Достоевский. Перепрочтение - стр. 11
Проблему Достоевского-художника, наверное, можно уподобить тому состоянию, которое испытывает эпилептик накануне очередного приступа и которое так ярко описано в романе «Идиот»: «Ум, сердце озарялись необыкновенным светом; все волнения, все сомнения его, все беспокойства как бы умиротворялись разом, разрешались в какое-то высшее спокойствие, полное ясной, гармоничной радости и надежды, полное разума и окончательной причины. Но эти моменты, эти проблески были еще только предчувствием той окончательной секунды (никогда не более секунды), с которой начинался самый припадок. Эта секунда была, конечно, невыносима. <…> Если в ту секунду, то есть в самый последний сознательный момент пред припадком, ему случалось успевать ясно и сознательно сказать себе: „Да, за этот момент можно отдать всю жизнь!“ то, конечно, этот момент сам по себе и стоил всей жизни» (8,188). Достоевский понимал сложность взаимосвязей, осуществляющих единство живой жизни, видел их ускользание от методов рационального познания, чувствовал их многозначность и вариативность. Бахтин безусловно прав, говоря о «большом диалоге» мира, который слышал и пытался воспроизвести в своих романах Достоевский[12].
Одной из главных задач писателя Достоевский считал создание текста, максимально насыщенного содержанием. В течение всей творческой жизни он неустанно искал способы художественного приращения смыслов.
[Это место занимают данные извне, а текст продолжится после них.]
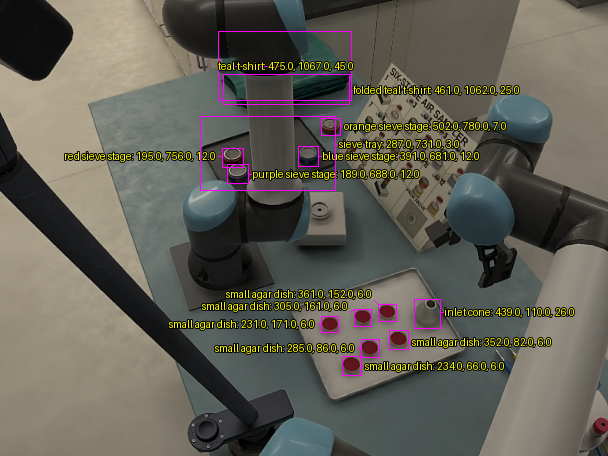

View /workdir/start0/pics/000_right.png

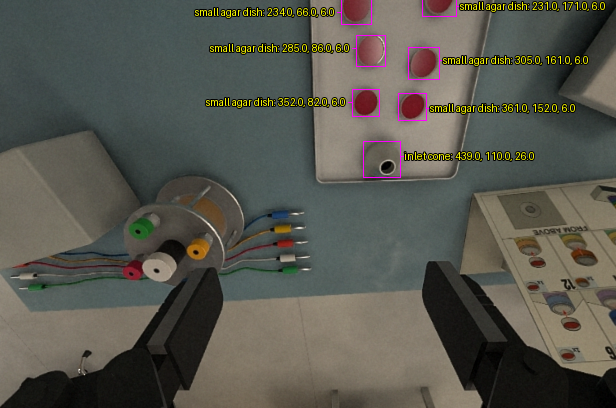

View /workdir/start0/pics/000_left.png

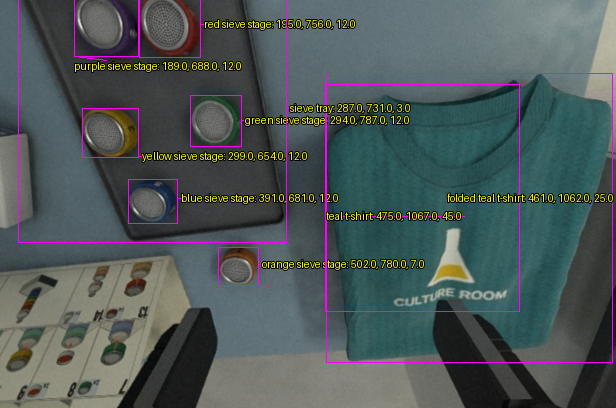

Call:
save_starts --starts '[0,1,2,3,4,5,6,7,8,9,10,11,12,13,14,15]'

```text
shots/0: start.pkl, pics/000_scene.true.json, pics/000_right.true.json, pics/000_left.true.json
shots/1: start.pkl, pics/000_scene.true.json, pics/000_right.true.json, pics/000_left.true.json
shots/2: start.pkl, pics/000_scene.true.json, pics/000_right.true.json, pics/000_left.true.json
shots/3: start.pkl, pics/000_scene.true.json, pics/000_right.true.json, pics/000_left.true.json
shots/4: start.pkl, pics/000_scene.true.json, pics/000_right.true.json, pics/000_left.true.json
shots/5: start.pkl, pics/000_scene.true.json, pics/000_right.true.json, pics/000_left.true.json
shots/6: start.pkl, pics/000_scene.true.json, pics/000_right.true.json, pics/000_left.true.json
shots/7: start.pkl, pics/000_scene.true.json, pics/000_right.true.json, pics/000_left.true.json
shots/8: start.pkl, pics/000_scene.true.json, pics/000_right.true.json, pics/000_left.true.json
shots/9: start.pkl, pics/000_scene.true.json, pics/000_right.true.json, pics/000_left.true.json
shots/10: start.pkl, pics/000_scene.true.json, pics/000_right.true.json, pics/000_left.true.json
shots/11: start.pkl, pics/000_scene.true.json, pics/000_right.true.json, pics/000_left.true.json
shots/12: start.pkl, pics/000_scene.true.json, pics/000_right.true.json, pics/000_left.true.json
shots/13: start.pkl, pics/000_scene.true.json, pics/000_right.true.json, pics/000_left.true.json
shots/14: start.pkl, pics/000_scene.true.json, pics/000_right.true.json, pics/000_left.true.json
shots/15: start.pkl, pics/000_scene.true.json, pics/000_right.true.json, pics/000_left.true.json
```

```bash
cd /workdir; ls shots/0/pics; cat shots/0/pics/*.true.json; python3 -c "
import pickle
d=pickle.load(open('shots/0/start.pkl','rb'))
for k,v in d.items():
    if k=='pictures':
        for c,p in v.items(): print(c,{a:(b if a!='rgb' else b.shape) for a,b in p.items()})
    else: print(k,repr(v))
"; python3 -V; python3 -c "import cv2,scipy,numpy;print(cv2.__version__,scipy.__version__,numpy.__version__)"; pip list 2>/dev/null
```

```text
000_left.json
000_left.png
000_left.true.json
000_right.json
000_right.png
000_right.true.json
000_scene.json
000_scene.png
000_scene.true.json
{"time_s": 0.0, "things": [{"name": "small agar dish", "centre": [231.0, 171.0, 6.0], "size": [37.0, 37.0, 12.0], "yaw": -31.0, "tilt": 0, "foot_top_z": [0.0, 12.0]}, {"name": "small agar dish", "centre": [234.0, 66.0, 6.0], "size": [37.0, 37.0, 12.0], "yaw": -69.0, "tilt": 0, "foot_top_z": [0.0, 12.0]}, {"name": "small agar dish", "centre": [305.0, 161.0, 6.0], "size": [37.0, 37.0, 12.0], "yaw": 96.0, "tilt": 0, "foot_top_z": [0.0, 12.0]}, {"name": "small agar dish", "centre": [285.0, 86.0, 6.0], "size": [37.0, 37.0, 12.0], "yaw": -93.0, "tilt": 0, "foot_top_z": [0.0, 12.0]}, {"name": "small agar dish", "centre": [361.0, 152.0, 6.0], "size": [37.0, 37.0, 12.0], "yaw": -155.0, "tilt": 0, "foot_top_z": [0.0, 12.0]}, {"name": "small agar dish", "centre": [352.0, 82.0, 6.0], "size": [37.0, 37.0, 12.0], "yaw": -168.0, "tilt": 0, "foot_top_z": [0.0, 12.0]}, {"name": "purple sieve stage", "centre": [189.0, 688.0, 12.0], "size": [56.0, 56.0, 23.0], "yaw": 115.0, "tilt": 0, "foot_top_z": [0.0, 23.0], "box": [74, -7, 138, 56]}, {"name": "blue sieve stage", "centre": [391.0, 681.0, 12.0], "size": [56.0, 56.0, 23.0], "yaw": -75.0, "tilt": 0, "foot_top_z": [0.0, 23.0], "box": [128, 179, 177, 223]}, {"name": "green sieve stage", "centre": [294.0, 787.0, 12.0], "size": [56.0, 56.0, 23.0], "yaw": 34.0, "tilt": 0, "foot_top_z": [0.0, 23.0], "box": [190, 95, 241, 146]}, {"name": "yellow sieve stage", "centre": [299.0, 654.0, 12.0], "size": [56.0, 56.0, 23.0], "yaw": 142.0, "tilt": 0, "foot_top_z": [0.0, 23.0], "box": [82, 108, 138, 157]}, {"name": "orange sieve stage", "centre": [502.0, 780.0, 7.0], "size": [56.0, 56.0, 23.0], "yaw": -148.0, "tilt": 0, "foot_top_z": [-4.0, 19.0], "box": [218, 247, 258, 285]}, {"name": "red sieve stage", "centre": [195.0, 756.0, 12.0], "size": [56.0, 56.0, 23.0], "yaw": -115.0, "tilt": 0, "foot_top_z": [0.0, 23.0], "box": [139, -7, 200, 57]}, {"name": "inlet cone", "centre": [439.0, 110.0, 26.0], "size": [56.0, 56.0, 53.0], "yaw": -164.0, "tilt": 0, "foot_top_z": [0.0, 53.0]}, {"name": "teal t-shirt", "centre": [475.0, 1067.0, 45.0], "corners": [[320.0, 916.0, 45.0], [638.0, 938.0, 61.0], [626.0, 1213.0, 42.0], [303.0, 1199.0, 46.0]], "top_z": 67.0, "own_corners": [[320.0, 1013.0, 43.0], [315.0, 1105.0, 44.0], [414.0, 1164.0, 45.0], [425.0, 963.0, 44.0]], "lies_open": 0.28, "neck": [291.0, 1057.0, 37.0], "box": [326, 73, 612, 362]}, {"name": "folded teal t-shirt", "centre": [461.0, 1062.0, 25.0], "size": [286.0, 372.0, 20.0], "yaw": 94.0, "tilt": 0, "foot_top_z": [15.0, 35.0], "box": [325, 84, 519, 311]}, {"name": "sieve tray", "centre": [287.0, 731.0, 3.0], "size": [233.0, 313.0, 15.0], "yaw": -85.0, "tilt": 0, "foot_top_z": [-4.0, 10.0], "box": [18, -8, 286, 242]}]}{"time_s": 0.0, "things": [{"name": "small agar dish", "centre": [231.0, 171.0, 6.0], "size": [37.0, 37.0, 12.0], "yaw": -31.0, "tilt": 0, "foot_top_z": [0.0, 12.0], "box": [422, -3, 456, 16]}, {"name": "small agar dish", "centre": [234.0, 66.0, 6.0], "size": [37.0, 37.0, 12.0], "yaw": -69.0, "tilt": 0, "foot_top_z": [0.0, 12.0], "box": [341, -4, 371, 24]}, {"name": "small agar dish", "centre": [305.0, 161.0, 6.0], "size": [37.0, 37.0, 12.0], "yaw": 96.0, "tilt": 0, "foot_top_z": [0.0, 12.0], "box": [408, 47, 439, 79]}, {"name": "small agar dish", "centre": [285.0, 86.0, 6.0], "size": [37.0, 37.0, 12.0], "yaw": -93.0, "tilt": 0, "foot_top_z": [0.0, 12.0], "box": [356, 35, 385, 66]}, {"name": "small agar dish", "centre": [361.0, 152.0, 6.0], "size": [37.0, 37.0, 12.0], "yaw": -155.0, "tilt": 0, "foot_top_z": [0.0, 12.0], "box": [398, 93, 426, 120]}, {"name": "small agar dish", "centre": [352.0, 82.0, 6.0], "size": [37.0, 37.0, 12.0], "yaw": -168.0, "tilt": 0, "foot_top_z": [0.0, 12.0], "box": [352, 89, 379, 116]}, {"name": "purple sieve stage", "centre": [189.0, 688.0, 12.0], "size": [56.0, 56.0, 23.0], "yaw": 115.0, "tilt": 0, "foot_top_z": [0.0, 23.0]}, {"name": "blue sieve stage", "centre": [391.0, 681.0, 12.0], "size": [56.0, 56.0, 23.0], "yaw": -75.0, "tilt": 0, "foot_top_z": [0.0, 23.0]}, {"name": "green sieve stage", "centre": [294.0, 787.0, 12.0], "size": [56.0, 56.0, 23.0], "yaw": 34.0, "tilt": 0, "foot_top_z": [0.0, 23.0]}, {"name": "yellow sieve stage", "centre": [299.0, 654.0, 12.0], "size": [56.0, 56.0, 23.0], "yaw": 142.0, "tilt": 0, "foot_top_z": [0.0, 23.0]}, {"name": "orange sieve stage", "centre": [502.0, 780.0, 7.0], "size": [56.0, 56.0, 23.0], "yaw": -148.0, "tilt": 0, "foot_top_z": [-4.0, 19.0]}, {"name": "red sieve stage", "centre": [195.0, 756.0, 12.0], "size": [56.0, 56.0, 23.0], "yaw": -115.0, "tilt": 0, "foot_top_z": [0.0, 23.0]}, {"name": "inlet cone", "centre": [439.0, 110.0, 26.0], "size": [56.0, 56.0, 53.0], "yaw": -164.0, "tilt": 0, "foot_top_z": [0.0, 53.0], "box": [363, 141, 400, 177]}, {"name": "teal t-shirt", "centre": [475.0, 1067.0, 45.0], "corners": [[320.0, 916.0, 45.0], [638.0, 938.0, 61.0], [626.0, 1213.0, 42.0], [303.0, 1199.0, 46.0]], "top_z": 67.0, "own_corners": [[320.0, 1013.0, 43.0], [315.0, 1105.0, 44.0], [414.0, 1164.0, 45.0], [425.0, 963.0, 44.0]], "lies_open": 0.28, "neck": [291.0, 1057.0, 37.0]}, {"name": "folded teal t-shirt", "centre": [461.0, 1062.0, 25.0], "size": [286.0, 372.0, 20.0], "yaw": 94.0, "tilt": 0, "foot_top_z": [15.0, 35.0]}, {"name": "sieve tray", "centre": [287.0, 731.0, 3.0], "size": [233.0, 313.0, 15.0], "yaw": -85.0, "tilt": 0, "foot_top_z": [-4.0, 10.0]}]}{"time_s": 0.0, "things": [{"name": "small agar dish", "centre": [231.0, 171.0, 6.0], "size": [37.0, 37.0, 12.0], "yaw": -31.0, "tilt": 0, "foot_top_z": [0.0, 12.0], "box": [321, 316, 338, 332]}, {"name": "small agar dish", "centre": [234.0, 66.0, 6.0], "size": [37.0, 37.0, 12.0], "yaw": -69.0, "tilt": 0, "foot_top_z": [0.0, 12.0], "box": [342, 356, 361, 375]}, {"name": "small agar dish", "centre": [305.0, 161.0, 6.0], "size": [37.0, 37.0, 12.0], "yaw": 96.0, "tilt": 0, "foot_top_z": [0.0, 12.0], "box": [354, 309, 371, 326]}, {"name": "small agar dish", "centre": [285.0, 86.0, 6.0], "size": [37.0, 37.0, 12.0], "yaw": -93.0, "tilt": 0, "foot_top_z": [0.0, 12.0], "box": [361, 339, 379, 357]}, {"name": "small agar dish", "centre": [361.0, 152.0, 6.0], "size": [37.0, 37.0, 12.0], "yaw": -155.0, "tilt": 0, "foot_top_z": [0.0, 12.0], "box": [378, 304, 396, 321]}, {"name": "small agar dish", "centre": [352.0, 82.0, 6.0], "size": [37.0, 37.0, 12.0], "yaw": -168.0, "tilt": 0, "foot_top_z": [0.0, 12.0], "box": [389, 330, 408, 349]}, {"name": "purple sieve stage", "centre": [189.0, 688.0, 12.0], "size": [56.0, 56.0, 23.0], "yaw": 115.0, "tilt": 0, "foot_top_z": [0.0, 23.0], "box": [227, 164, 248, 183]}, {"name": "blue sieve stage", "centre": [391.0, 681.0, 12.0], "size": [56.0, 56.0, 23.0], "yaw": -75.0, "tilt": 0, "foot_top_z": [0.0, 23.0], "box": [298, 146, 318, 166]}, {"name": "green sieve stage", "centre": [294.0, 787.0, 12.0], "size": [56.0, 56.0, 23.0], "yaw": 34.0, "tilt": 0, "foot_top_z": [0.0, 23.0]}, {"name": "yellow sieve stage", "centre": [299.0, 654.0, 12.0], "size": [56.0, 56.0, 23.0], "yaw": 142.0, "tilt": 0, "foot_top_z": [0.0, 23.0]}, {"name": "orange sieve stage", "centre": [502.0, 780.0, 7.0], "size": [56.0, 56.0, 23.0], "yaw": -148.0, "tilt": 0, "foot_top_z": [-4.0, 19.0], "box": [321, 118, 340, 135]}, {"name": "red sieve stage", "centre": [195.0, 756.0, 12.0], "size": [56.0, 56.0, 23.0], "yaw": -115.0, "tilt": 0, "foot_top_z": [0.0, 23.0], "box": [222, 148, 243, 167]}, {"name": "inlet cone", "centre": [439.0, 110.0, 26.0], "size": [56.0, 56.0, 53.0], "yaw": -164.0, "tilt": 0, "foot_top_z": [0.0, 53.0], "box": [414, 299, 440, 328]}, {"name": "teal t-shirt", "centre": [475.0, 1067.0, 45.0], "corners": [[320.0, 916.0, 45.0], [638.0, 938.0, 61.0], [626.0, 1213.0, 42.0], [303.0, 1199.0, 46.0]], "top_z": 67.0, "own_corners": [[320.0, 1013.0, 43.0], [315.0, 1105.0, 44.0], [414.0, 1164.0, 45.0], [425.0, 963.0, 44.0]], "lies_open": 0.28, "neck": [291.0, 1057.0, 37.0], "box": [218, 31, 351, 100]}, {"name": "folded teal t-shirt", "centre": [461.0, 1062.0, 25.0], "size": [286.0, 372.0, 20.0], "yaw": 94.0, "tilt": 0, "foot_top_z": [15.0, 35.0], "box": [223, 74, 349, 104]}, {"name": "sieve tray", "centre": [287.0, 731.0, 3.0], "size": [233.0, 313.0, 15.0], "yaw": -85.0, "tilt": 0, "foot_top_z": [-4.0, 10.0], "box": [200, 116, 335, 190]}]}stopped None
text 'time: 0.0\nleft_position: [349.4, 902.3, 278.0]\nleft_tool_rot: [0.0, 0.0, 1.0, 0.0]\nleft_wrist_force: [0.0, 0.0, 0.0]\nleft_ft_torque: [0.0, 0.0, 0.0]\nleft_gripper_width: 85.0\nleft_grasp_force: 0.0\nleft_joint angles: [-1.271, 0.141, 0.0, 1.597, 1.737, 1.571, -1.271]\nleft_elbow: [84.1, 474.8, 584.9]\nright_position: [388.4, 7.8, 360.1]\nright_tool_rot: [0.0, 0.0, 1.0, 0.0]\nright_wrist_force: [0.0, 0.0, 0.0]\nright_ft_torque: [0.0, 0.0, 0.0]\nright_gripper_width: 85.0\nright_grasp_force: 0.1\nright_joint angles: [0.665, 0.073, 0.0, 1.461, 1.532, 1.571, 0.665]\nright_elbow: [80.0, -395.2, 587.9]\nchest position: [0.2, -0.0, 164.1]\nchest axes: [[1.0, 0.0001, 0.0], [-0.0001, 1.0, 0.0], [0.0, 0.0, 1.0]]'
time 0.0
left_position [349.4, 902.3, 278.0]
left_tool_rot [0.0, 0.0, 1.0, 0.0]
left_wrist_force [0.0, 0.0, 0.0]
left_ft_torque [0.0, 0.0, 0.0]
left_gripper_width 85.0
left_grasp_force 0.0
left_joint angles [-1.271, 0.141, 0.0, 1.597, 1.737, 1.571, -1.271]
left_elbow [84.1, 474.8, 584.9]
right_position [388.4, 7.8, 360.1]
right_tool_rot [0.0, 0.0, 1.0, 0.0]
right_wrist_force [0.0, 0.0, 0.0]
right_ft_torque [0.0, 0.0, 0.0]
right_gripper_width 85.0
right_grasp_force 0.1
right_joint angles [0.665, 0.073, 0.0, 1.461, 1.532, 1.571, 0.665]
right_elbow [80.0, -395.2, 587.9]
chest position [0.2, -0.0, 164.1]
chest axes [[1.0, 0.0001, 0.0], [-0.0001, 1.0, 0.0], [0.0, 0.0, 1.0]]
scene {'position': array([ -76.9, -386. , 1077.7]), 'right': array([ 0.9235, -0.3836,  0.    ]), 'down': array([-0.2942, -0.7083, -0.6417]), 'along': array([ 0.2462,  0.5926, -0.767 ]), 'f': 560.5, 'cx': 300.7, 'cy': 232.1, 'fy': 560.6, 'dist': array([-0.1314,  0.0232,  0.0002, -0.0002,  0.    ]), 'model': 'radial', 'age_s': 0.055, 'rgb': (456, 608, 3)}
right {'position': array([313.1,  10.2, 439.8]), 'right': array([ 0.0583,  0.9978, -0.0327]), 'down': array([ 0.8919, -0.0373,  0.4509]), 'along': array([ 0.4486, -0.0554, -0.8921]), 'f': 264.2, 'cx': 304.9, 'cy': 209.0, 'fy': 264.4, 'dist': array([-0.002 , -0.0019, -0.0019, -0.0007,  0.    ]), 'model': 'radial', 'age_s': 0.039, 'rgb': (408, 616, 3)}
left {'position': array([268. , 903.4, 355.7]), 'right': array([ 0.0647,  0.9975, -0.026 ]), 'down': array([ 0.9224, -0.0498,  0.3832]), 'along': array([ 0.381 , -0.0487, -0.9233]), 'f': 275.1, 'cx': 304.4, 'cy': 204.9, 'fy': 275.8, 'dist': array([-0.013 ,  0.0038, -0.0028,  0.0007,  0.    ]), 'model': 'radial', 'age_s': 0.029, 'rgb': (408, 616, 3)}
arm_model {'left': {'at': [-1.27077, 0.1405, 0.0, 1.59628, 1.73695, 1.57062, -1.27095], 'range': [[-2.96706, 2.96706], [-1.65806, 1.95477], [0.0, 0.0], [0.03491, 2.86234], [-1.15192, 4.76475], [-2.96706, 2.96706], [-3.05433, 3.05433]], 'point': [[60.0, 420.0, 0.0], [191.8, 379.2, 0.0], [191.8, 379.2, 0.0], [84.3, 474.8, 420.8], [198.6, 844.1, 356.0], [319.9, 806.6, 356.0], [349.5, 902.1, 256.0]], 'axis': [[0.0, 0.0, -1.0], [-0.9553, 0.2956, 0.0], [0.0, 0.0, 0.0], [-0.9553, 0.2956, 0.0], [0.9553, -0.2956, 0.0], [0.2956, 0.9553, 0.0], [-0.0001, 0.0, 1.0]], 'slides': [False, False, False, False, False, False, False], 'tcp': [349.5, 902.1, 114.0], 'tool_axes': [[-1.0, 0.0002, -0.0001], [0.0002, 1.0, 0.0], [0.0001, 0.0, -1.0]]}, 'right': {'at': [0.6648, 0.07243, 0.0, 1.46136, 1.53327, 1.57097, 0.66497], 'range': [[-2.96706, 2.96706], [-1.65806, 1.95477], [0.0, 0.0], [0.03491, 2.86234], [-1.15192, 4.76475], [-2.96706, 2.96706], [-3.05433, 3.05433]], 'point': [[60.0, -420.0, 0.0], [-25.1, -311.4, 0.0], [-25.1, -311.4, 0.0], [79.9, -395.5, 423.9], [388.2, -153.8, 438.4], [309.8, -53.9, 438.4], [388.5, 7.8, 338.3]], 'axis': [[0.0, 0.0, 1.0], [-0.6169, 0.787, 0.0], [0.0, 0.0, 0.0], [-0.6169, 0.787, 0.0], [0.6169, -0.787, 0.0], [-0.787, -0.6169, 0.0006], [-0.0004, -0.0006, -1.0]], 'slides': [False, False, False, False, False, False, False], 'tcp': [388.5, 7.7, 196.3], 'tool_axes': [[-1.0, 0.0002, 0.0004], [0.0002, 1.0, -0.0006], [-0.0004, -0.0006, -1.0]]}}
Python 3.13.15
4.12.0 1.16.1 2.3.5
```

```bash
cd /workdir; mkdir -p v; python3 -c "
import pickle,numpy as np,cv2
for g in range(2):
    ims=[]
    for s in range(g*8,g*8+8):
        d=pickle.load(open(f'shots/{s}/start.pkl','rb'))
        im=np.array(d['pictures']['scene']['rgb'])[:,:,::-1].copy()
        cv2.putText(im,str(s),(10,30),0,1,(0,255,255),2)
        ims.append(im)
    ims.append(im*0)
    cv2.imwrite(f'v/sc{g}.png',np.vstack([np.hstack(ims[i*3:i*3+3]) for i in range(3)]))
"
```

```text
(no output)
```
Такие традиционные элементы поэтики, как сюжет, композиция, система образов, художественный хронотоп и др., в романах Достоевского всегда, помимо своей прямой функции, выполняют некие особенные задачи, которые позволяют писателю значительно расширить смысловое пространство произведения.
Одним из открытий Достоевского-художника стало эстетическое расширение функций синекдохи. Он творчески переосмыслил эту специфическую разновидность метафорического дискурса, перенеся из области языковых средств художественной выразительности на сюжетно-композиционный уровень. При этом внес существенное изменение в саму структуру тропа. Часть, деталь, у Достоевского, выступая представительницей некоего целого, не заменяет его, устраняя из художественного пространства, но, напротив, вводит его в текст во всей полноте и напряженности смыслов. Синекдоха у Достоевского – это вершина айсберга, забвение подводной части которого чревато катастрофой, в данном случае – утратой значимой части смысла, если не полной потерей его.
Сюжетно-композиционная синекдоха является важным средством реализации «большого диалога» в романах Достоевского. С ее помощью писатель приводит в действие механизм «обмена репликами», если развивать далее терминологическую метафору Бахтина. Наиболее ответственные сцены и эпизоды романов Достоевского обладают свойством динамического присутствия в композиционной структуре повествования. В отличие от классического романа они не имеют жесткой фиксации в той или иной, обусловленной сюжетом, части произведения (вроде завязки, кульминации или развязки). Они, точно действующие лица, вновь и вновь появляются в тексте то как припоминание героя, то как указание автора, то как элемент действия – жест, поза, реплика. Их участие в сюжете сродни жизни персонажей. Они активно влияют на происходящие события, меняют картину мира и сами меняются, обретая одни и утрачивая другие свойства и смыслы.